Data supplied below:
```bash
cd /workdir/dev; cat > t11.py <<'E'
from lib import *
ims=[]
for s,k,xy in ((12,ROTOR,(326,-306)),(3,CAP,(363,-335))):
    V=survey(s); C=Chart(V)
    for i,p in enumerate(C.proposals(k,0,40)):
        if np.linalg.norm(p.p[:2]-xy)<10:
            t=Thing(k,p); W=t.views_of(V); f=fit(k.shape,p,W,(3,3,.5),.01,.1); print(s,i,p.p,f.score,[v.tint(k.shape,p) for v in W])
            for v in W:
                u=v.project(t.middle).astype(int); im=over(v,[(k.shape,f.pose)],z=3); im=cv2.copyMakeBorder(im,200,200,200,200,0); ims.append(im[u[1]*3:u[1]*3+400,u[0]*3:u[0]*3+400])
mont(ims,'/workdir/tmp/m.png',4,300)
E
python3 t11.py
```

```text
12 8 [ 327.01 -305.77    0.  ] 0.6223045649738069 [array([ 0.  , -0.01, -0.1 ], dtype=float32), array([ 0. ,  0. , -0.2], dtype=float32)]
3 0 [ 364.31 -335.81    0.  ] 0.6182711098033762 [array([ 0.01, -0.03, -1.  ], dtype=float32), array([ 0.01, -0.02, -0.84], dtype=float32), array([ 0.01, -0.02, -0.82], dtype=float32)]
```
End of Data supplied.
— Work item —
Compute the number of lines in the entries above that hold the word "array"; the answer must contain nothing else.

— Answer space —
2